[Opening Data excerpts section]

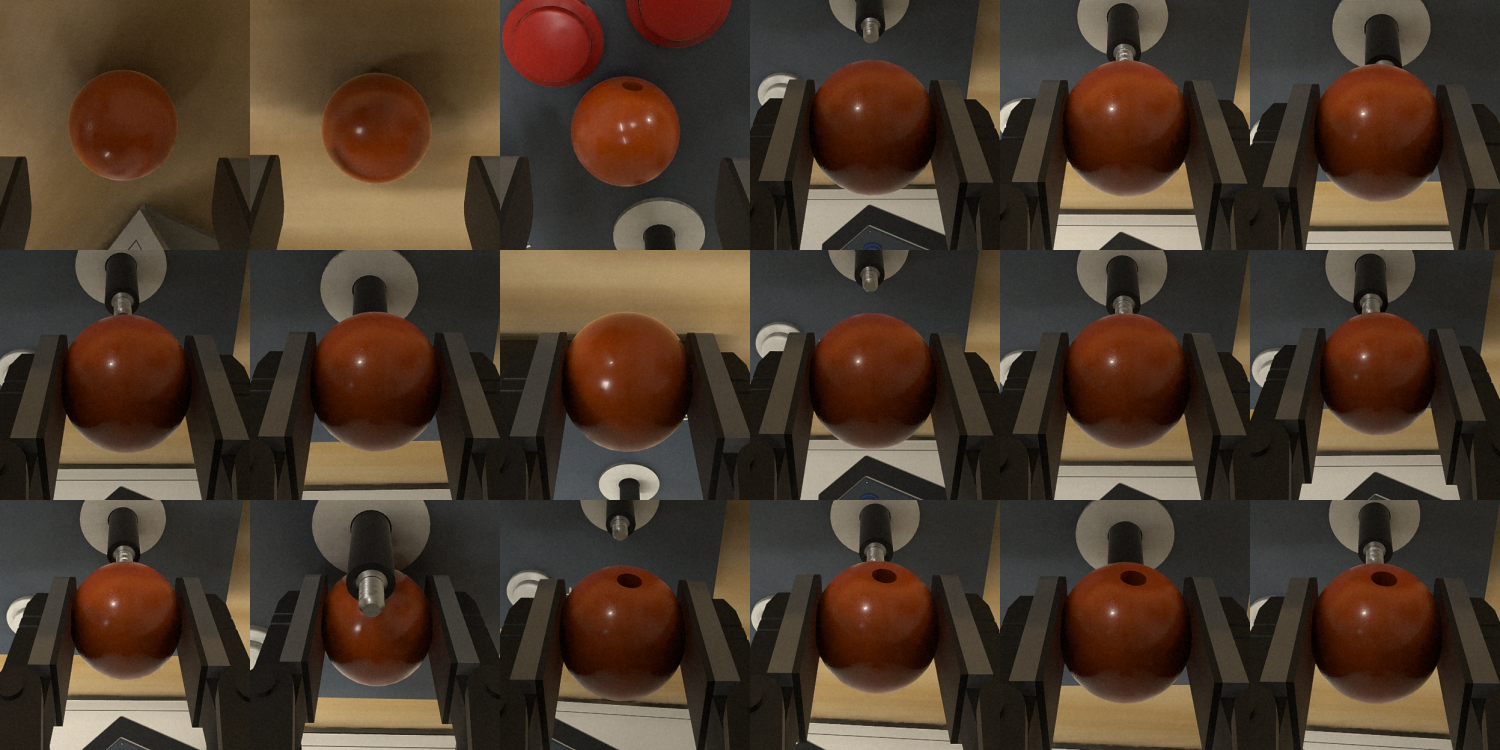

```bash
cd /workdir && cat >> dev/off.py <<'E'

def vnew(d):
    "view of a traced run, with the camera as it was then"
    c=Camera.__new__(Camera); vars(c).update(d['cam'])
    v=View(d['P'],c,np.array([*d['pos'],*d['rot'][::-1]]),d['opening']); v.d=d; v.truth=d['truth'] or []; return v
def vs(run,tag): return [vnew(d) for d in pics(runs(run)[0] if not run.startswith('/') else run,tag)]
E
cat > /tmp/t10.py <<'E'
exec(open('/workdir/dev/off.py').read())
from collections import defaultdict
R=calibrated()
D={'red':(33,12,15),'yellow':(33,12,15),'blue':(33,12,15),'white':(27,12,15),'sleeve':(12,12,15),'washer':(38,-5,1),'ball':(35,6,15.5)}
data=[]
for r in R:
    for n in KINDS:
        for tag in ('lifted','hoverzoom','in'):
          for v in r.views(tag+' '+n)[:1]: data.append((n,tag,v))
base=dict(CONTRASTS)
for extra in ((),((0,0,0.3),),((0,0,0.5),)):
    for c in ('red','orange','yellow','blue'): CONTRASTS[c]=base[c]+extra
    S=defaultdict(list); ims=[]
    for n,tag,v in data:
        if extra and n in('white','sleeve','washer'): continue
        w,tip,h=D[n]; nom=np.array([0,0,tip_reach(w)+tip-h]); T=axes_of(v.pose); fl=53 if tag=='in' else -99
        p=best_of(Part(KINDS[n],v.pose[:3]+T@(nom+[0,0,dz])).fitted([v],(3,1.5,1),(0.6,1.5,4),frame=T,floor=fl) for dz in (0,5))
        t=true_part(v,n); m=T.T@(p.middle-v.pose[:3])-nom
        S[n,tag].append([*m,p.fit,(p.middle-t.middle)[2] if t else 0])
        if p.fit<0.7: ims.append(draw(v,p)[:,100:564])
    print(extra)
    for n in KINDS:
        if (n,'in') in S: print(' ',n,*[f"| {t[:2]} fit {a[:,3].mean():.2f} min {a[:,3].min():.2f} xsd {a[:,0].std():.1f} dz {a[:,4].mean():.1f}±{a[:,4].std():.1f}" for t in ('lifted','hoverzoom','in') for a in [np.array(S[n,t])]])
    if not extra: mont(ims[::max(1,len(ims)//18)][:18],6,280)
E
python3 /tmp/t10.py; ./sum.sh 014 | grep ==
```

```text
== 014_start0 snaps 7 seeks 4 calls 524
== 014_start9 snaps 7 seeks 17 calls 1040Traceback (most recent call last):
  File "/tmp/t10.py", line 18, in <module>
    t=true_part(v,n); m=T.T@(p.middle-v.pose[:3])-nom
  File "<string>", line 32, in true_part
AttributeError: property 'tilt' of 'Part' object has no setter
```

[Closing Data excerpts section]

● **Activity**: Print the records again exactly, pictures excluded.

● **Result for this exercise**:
```bash
cd /workdir && cat >> dev/off.py <<'E'

def vnew(d):
    "view of a traced run, with the camera as it was then"
    c=Camera.__new__(Camera); vars(c).update(d['cam'])
    v=View(d['P'],c,np.array([*d['pos'],*d['rot'][::-1]]),d['opening']); v.d=d; v.truth=d['truth'] or []; return v
def vs(run,tag): return [vnew(d) for d in pics(runs(run)[0] if not run.startswith('/') else run,tag)]
E
cat > /tmp/t10.py <<'E'
exec(open('/workdir/dev/off.py').read())
from collections import defaultdict
R=calibrated()
D={'red':(33,12,15),'yellow':(33,12,15),'blue':(33,12,15),'white':(27,12,15),'sleeve':(12,12,15),'washer':(38,-5,1),'ball':(35,6,15.5)}
data=[]
for r in R:
    for n in KINDS:
        for tag in ('lifted','hoverzoom','in'):
          for v in r.views(tag+' '+n)[:1]: data.append((n,tag,v))
base=dict(CONTRASTS)
for extra in ((),((0,0,0.3),),((0,0,0.5),)):
    for c in ('red','orange','yellow','blue'): CONTRASTS[c]=base[c]+extra
    S=defaultdict(list); ims=[]
    for n,tag,v in data:
        if extra and n in('white','sleeve','washer'): continue
        w,tip,h=D[n]; nom=np.array([0,0,tip_reach(w)+tip-h]); T=axes_of(v.pose); fl=53 if tag=='in' else -99
        p=best_of(Part(KINDS[n],v.pose[:3]+T@(nom+[0,0,dz])).fitted([v],(3,1.5,1),(0.6,1.5,4),frame=T,floor=fl) for dz in (0,5))
        t=true_part(v,n); m=T.T@(p.middle-v.pose[:3])-nom
        S[n,tag].append([*m,p.fit,(p.middle-t.middle)[2] if t else 0])
        if p.fit<0.7: ims.append(draw(v,p)[:,100:564])
    print(extra)
    for n in KINDS:
        if (n,'in') in S: print(' ',n,*[f"| {t[:2]} fit {a[:,3].mean():.2f} min {a[:,3].min():.2f} xsd {a[:,0].std():.1f} dz {a[:,4].mean():.1f}±{a[:,4].std():.1f}" for t in ('lifted','hoverzoom','in') for a in [np.array(S[n,t])]])
    if not extra: mont(ims[::max(1,len(ims)//18)][:18],6,280)
E
python3 /tmp/t10.py; ./sum.sh 014 | grep ==
```

```text
== 014_start0 snaps 7 seeks 4 calls 524
== 014_start9 snaps 7 seeks 17 calls 1040Traceback (most recent call last):
  File "/tmp/t10.py", line 18, in <module>
    t=true_part(v,n); m=T.T@(p.middle-v.pose[:3])-nom
  File "<string>", line 32, in true_part
AttributeError: property 'tilt' of 'Part' object has no setter
```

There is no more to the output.